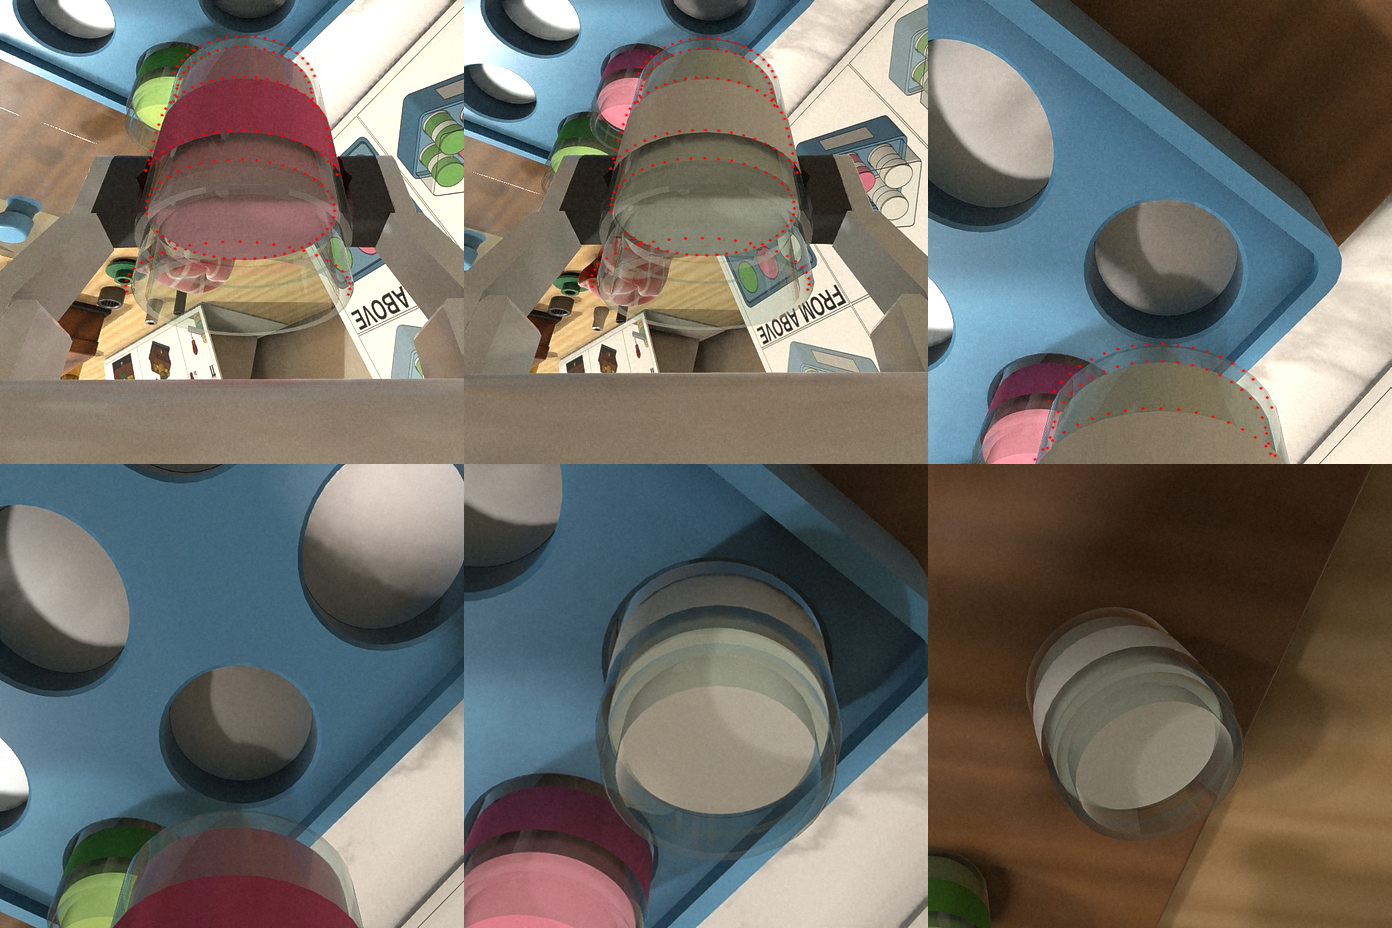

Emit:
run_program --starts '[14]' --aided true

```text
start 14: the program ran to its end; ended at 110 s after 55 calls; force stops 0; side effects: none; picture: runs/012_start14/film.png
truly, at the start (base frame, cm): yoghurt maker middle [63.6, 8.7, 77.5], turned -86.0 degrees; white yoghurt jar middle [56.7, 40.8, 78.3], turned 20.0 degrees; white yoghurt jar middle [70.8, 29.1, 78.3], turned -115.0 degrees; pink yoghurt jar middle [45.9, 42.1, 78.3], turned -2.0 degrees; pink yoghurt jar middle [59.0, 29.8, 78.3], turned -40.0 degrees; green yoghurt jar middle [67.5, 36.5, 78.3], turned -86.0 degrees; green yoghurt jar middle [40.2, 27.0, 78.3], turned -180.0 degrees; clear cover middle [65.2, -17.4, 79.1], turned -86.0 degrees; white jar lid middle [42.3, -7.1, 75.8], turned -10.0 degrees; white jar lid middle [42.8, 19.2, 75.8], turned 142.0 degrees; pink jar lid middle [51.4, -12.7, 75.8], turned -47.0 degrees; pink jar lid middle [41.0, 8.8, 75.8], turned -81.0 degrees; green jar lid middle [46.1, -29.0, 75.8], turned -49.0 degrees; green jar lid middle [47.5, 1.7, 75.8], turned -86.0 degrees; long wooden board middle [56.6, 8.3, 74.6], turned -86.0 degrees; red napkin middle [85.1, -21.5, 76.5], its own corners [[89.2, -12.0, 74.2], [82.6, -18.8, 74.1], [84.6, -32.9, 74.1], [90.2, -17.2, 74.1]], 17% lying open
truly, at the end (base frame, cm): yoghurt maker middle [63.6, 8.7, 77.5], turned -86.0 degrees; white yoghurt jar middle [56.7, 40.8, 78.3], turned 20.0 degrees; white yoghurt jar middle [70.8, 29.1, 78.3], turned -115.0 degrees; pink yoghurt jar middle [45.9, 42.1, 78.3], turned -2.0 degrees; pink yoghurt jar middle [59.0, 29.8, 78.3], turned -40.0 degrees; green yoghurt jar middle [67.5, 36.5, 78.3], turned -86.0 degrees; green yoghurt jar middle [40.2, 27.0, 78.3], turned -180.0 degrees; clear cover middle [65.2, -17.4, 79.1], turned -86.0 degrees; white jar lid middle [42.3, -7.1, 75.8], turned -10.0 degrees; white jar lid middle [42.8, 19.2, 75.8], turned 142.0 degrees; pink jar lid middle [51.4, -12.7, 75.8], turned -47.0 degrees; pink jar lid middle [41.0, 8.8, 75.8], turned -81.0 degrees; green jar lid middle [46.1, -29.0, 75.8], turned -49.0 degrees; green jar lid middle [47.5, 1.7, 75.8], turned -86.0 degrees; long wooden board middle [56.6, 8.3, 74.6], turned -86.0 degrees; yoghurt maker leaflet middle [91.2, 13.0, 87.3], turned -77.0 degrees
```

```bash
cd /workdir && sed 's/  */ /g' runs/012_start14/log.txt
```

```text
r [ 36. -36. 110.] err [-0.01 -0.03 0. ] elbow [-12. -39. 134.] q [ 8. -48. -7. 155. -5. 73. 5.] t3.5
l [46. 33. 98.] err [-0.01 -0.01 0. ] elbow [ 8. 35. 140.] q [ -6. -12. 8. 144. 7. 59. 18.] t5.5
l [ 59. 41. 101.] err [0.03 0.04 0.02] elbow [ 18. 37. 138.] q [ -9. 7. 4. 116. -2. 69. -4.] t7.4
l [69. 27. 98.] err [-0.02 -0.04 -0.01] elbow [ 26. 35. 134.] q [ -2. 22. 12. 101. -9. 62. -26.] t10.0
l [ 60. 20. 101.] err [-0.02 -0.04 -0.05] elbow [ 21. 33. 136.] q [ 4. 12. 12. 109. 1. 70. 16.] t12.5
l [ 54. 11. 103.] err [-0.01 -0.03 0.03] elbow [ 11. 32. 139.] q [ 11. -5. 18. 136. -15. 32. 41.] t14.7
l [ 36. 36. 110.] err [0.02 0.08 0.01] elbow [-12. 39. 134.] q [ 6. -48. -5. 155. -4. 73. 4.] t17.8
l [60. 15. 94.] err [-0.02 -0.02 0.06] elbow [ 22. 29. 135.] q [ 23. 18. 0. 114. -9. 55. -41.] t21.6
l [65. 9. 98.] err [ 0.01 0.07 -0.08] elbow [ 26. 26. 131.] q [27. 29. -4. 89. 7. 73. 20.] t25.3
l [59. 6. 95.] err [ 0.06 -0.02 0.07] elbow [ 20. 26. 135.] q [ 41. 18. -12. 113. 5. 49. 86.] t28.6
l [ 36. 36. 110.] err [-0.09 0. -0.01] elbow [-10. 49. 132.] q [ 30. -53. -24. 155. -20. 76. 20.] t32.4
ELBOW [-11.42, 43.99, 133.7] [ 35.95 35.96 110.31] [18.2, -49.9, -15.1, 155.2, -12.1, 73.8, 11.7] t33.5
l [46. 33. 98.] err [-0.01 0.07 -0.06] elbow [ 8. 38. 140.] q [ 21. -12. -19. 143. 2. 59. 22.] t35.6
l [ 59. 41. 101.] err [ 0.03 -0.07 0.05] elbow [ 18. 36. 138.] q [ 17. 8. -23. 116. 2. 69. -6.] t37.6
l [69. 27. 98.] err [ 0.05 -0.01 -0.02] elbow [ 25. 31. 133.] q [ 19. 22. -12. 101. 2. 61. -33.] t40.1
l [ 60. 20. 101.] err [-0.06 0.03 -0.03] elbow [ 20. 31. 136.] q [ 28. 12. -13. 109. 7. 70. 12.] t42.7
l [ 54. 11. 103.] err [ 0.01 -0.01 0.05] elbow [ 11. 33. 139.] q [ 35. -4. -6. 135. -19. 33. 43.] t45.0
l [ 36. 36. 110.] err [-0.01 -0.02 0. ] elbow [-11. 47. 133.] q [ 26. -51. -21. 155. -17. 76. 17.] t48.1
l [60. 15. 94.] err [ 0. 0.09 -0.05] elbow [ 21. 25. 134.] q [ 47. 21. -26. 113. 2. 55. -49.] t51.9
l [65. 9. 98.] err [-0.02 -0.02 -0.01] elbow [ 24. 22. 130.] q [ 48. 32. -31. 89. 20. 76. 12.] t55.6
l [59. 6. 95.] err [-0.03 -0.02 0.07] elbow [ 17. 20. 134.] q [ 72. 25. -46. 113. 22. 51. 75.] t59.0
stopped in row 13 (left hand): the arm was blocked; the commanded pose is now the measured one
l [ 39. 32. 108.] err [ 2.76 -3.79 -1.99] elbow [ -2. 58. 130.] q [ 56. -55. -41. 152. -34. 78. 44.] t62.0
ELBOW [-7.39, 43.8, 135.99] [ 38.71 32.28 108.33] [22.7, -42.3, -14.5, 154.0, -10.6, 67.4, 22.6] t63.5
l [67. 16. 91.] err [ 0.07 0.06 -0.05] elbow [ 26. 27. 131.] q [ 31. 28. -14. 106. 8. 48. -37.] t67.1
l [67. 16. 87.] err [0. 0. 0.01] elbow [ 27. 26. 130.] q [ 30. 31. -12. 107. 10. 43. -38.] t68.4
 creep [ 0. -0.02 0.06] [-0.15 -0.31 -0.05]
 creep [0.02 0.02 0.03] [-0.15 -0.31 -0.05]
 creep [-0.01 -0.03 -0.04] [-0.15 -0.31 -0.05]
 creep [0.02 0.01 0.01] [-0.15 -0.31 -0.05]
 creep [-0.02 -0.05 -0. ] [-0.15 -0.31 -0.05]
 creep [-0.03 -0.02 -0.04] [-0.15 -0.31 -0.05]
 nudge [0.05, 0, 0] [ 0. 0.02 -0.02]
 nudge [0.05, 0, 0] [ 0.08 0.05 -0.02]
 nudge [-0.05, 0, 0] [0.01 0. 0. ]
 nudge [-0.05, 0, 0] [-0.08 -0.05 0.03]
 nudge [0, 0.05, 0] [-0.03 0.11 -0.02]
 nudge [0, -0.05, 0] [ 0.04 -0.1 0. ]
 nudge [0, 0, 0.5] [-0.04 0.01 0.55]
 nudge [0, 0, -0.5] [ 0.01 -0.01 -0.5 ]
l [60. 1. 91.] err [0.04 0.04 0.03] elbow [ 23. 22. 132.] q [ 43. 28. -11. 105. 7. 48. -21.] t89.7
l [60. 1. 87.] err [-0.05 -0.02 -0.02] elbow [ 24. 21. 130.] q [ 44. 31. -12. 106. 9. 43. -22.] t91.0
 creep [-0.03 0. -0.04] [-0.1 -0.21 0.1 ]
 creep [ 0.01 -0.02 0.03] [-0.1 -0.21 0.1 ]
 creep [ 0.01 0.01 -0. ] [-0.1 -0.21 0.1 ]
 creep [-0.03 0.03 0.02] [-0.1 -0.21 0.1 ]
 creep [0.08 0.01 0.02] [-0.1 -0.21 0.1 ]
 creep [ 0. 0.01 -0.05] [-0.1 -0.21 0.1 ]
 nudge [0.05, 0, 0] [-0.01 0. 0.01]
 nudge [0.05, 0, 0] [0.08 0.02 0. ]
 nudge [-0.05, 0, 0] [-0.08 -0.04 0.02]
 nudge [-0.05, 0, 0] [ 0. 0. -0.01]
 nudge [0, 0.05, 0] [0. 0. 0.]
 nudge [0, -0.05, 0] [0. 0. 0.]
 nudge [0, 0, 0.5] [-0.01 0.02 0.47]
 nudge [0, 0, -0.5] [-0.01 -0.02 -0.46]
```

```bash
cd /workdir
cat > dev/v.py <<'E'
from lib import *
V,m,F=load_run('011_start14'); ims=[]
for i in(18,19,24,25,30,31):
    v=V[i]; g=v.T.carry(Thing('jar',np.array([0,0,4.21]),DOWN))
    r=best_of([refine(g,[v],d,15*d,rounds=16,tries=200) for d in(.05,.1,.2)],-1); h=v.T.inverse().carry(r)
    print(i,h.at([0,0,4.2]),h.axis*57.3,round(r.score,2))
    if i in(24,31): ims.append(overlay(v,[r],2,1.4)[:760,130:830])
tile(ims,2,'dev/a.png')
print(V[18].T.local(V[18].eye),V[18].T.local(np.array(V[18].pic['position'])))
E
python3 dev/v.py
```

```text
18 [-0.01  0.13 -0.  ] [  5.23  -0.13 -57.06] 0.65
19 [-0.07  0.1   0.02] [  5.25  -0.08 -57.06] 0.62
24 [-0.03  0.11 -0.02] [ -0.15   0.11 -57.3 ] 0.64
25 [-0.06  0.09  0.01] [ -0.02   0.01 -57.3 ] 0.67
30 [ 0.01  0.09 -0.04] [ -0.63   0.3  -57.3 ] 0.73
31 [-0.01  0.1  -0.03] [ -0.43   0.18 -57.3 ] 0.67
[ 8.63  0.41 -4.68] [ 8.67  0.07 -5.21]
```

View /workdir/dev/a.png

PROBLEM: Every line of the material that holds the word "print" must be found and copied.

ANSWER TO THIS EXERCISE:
    print(i,h.at([0,0,4.2]),h.axis*57.3,round(r.score,2))
print(V[18].T.local(V[18].eye),V[18].T.local(np.array(V[18].pic['position'])))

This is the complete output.